Answer:
a. i. 3.43 m/s ii. 2.8 m/s
b. The thin-walled cylinder
Step-by-step explanation:
a. Find translational speed of each cylinder upon reaching the bottom
The potential energy change of each mass = total kinetic energy gain = translational kinetic energy + rotational kinetic energy
So, mgh = 1/2mv² + 1/2Iω² where m = mass of object = 2.0 kg, g =acceleration due to gravity = 9.8 m/s², h = height of incline = 1.2 m, v = translational velocity of object, I = moment of inertia of object and ω = angular speed = v/r where r = radius of object.

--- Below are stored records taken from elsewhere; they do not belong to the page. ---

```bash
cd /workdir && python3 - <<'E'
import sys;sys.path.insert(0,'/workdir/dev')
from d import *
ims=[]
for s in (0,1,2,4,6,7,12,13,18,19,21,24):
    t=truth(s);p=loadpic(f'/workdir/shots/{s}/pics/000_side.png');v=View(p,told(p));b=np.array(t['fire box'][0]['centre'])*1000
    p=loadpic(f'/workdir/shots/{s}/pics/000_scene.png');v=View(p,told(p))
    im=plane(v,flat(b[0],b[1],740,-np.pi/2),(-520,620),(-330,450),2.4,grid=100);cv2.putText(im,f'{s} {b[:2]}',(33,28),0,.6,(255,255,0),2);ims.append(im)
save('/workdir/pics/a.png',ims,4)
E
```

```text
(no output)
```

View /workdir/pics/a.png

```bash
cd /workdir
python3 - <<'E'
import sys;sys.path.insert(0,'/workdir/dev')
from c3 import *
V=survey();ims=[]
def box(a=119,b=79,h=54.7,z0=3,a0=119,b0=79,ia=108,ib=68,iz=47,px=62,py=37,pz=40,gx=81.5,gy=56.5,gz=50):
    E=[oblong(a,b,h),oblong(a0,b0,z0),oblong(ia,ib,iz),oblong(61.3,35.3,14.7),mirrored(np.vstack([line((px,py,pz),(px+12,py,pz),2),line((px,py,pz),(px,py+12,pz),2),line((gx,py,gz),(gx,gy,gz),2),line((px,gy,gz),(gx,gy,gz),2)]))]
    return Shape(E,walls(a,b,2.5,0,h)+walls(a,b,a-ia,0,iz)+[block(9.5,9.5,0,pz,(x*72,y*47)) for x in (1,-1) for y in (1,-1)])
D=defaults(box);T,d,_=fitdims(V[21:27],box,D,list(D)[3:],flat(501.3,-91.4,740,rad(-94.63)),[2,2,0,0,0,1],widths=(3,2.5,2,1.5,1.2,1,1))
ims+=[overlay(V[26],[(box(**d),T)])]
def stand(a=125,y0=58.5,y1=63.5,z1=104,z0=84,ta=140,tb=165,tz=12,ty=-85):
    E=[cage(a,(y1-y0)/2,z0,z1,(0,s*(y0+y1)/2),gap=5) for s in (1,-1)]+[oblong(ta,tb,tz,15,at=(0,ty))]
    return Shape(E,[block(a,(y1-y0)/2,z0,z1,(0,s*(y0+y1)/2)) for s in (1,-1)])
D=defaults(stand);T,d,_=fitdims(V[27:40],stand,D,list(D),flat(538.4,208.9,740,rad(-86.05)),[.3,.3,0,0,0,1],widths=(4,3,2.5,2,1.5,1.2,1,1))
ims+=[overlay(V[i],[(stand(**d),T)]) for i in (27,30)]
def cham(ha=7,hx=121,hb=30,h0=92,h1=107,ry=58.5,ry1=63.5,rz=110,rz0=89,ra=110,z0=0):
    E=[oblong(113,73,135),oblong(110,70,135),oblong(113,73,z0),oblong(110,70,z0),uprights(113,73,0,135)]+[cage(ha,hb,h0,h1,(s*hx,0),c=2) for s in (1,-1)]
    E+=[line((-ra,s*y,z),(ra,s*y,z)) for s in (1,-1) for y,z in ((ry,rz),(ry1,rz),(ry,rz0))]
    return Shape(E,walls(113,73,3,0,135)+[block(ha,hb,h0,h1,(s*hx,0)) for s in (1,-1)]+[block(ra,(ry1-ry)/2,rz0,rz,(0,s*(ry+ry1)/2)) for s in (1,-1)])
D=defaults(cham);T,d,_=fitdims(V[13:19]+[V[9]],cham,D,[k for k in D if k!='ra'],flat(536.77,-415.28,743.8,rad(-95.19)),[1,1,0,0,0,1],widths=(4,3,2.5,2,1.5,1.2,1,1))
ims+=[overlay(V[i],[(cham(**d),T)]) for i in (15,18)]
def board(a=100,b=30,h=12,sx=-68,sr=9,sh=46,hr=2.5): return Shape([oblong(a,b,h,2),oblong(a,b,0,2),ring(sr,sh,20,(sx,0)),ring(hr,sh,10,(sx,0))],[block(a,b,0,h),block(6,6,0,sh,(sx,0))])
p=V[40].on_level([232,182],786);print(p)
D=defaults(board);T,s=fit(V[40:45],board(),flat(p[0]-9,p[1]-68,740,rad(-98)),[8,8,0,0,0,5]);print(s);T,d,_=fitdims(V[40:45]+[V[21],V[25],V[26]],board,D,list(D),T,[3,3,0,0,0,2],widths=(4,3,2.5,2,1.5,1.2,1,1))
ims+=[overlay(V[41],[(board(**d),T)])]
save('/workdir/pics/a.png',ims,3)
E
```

i. translational speed of thin-walled cylinder upon reaching the bottom
So, For the thin-walled cylinder, I = mr², we find its translational velocity, v
So, mgh = 1/2mv² + 1/2Iω²
mgh = 1/2mv² + 1/2(mr²)(v/r)²
mgh = 1/2mv² + 1/2mv²
mgh = mv²
v² = gh
v = √gh
v = √(9.8 m/s² × 1.2 m)
v = √(11.76 m²/s²)
v = 3.43 m/s
ii. translational speed of solid cylinder upon reaching the bottom
So, For the solid cylinder, I = mr²/2, we find its translational velocity, v'
So, mgh = 1/2mv'² + 1/2Iω²
mgh = 1/2mv² + 1/2(mr²/2)(v'/r)²
mgh = 1/2mv'² + mv'²
mgh = 3mv'²/2
v'² = 2gh/3
v' = √(2gh/3)
v' = √(2 × 9.8 m/s² × 1.2 m/3)
v' = √(23.52 m²/s²/3)
v' = √(7.84 m²/s²)
v' = 2.8 m/s
b. Determine which cylinder has the greatest translational speed upon reaching the bottom.
Since v = 3.43 m/s > v'= 2.8 m/s,
the thin-walled cylinder has the greatest translational speed upon reaching the bottom.